The second battle of Badr was a bloodless victory, and took place in the month Ẕū ʾl-Qaʿdah, A.H. 4 (April, A.D. 626).
BAḤĪRĀ (بحيرا). A Nestorian monk whom Muḥammad met when he was journeying back from Syria to Makkah, and who is said to have perceived by various signs that he was a prophet. His Christian name is supposed to have been Sergius (or Georgius).
Sprenger thinks that Baḥīrā remained with Muḥammad, and it has been suggested that there is an allusion to this monk in the Qurʾān, [Sūrah xvi. 105]: “We know that they say, ‘It is only a man who teacheth him.’ ” Ḥusain the commentator says on this passage that the Prophet was in the habit of going every evening to a Christian to hear the Taurāt and Injīl. (Tafsīr-i-Ḥusainī; Sale, p. 228; Muir’s Life of Mahomet, p. 72.)
BAḤĪRAH (بحيرة). (1.) A she-camel, she-goat or ewe, which had given birth to a tenth young one. (2.) A she-camel, the mother of which had brought forth ten females consecutively before her.
In these and similar cases, the pagan Arabs observed certain religious ceremonies, such as slitting the animal’s ear, &c., all of which are forbidden in the Qurʾān: “God hath not ordained any Baḥīrah.” ([Sūrah v. 102].)
BAIʿ (بيع, pl. بيوع buyūʿ). A sale; commercial dealing; barter. Baiʿ, or “sale,” in the language of the law, signifies an exchange of property for property with the mutual consent of parties. For the rules concerning sales and barter, see Hamilton’s Hidāyah, vol. ii. 360; Baillie’s Muḥammadan Law of Sale; The Fatāwā ʿĀlamgīrī.
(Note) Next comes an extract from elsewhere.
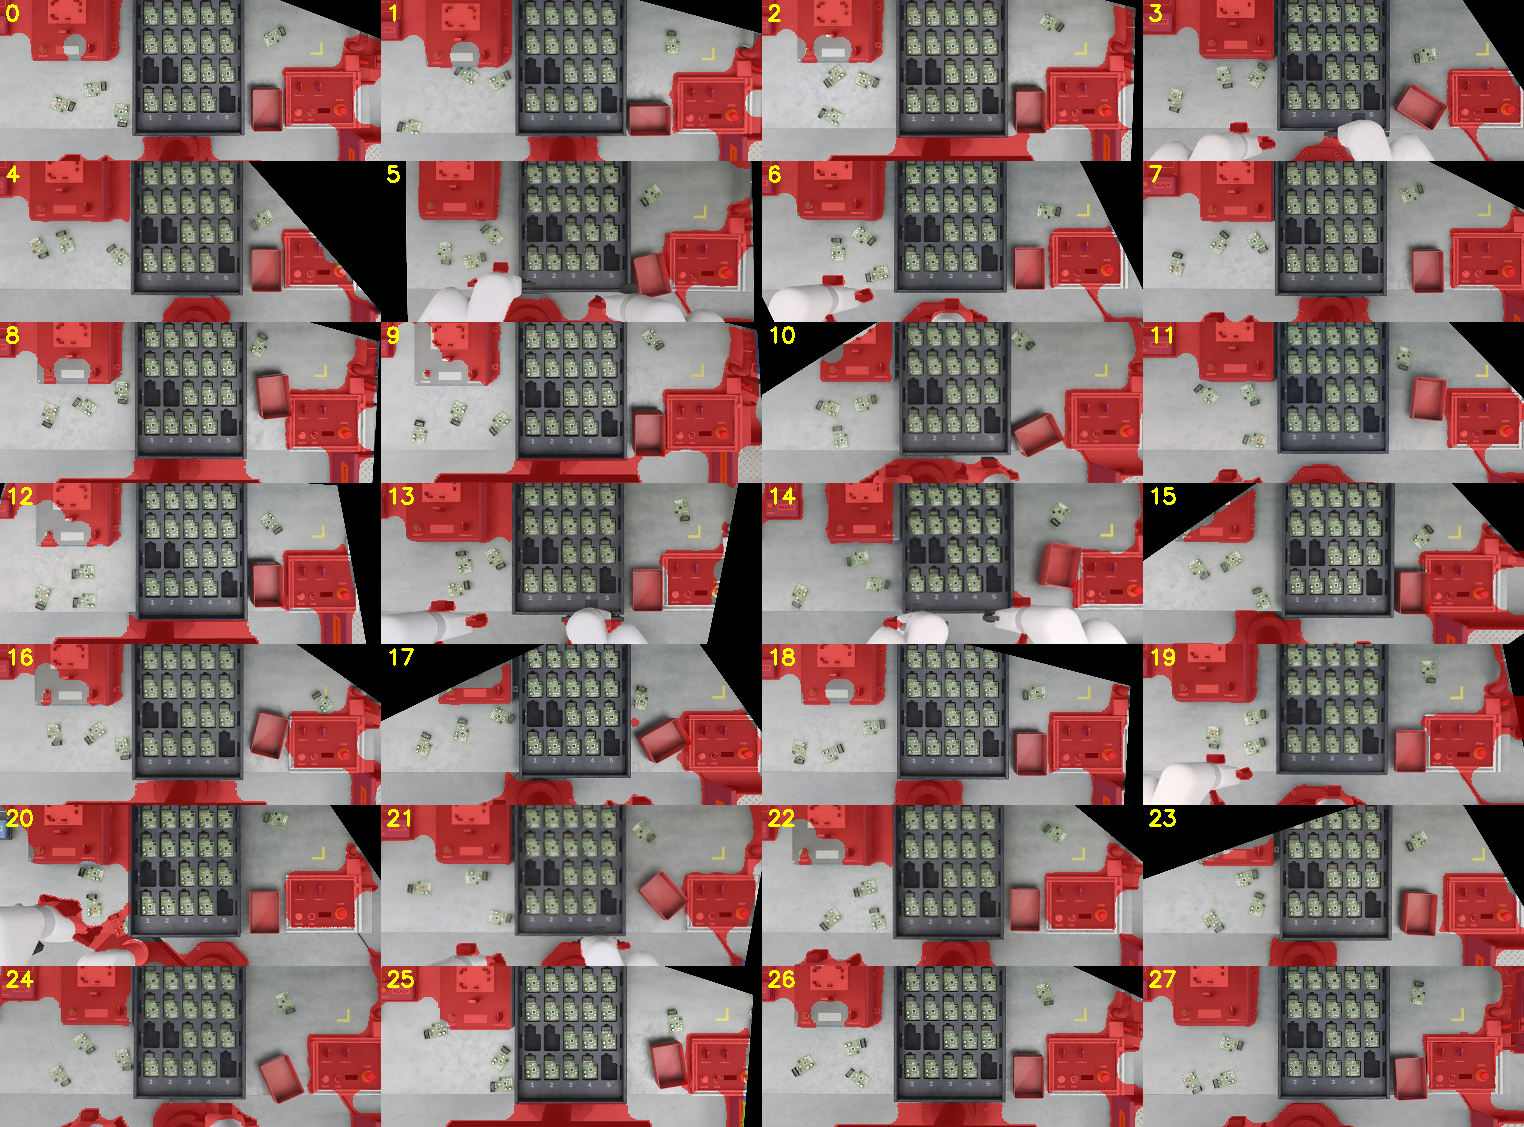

Sale, in its ordinary acceptation, is a transfer of property in consideration of a price in money. The word has a more comprehensive meaning in the Muḥammadan law, and is applied to every exchange of property for property with mutual consent. It, therefore, includes barter as well as sale, and also loan, when the articles lent are intended to be consumed, and replaced to the lender by a similar quantity of the same kind. This transaction, which is truly an exchange of property for property, is termed qarz̤ in the Muḥammadan law.
Between barter and sale there is no essential distinction in most systems of law, and the joint subject may in general be considerably simplified by being treated of solely as a sale. A course has been adopted in the Muḥammadan law, which obliges the reader to fix his attention on both sides of the contract. This may at first appear to him to be an unnecessary complication of the subject, but when he becomes acquainted with the definition of price, and the rules for the prohibition of excess in the exchange of a large class of commodities, which apply to every form of the contract, he will probably be of opinion that to treat of the subject in any other way would be attended with at least equal difficulties.
The first point which seems to require his attention is the meaning of the word “property” as it occurs in the definition of sale. The original term (māl), which has been thus translated, is defined by Muḥammadan lawyers to be “that which can be taken possession of and secured.” This definition seems to imply that it is tangible or corporeal, and things or substances are accordingly the proper subjects of sale. Mere rights are not māl, and cannot therefore be lawfully sold apart from the corporeal things with which they may happen to be connected. Of such rights one of the most important is the right of a creditor to exact payment of a debt, which is not a proper subject of sale. In other words, debts cannot, by the Muḥammadan law, any more than by the common laws of England and Scotland, be lawfully sold.
Things are commonly divided into moveable and immoveable, the latter comprehending land and things permanently attached to it. But the distinction is not of much importance in the Muḥammadan law, as the transfer of land is in nowise distinguished from that of other kinds of property.